Uitspraak 200406223/1


Volledige tekst

200406223/1.
Datum uitspraak: 20 juli 2005

AFDELING
BESTUURSRECHTSPRAAK

Uitspraak op het hoger beroep van:

de Algemeen Directeur van de Dienst Wegverkeer,
appellant,

tegen de uitspraak van de voorzieningenrechter van de rechtbank Alkmaar van 22 juni 2004 in het geding tussen:

[wederpartij], wonend te [woonplaats]

en

appellant.

1. Procesverloop

Bij besluit van 16 februari 2004 heeft appellant (hierna: de RDW) aan [wederpartij] medegedeeld dat op grond van artikel 87a, tweede lid, aanhef en onder b, van de Wegenverkeerswet 1994 (hierna: de WVW 1994) en op grond van artikel 5, onder a, van de Bekendmaking cusumsysteem Keurmeester-APK de aan [wederpartij] verleende bevoegdheid voor het uitvoeren van periodieke keuringen voor de categorie voertuigen tot en met 3500 kg zal worden ingetrokken met ingang van twee maanden na dagtekening van de verzending van het besluit, tenzij [wederpartij] binnen de vermelde termijn een toets met goed gevolg bij de Stichting VAM heeft afgelegd.

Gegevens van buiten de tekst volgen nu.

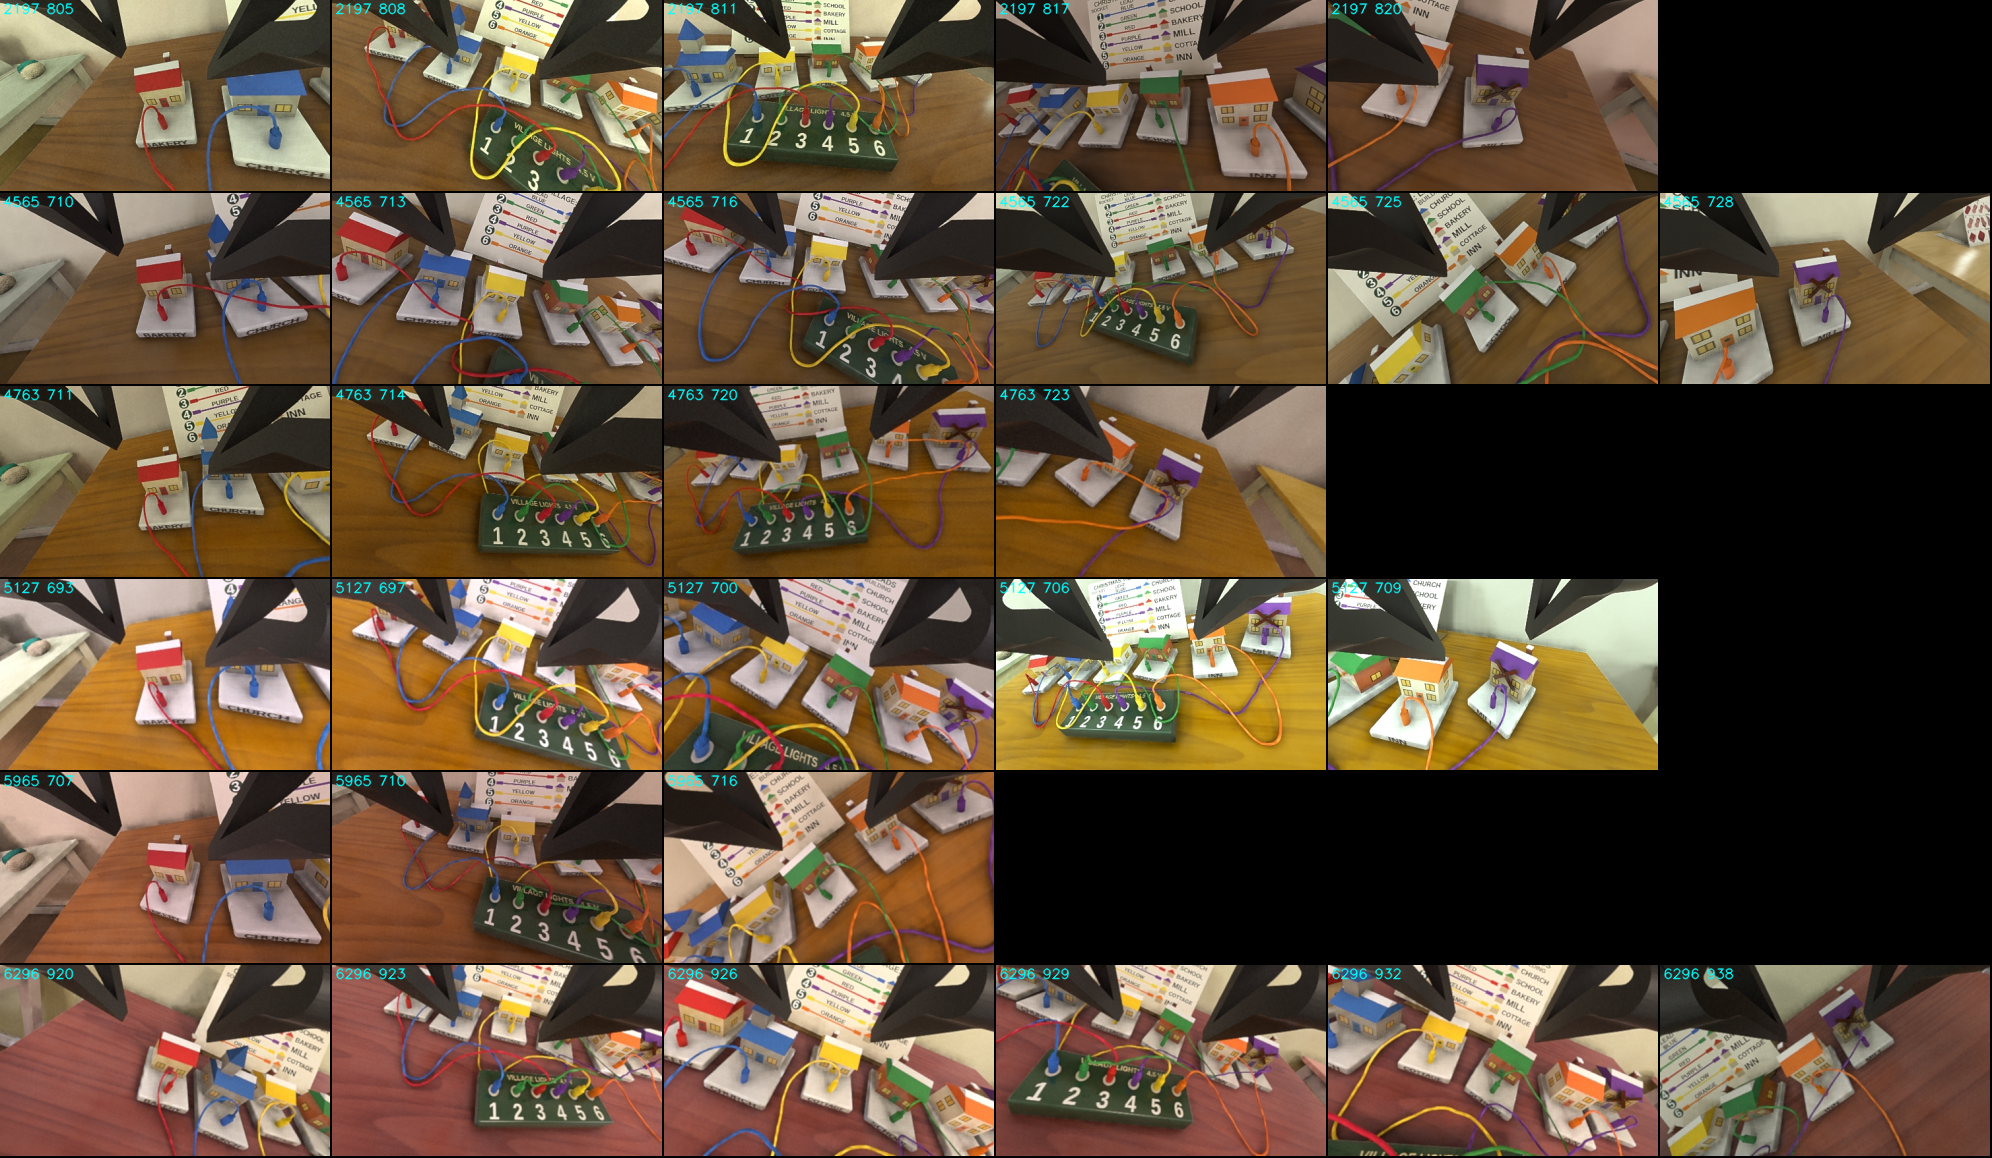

Bij besluit van 31 maart 2004 heeft de RDW het daartegen door [wederpartij] gemaakte bezwaar ongegrond verklaard.

Bij uitspraak van 22 juni 2004, verzonden op dezelfde dag, heeft de voorzieningenrechter van de rechtbank Alkmaar (hierna: de voorzieningenrechter), voorzover thans van belang, het daartegen door [wederpartij] ingestelde beroep gegrond verklaard, de bestreden beslissing op bezwaar vernietigd, het besluit van de RDW van 16 februari 2004 herroepen en bepaald dat deze uitspraak in de plaats treedt van het vernietigde besluit. Deze uitspraak is aangehecht.

Tegen deze uitspraak heeft de RDW bij brief, bij de Raad van State ingekomen op 27 juli 2004, hoger beroep ingesteld. De gronden zijn aangevuld bij brief van 20 augustus 2004. Deze brieven zijn aangehecht.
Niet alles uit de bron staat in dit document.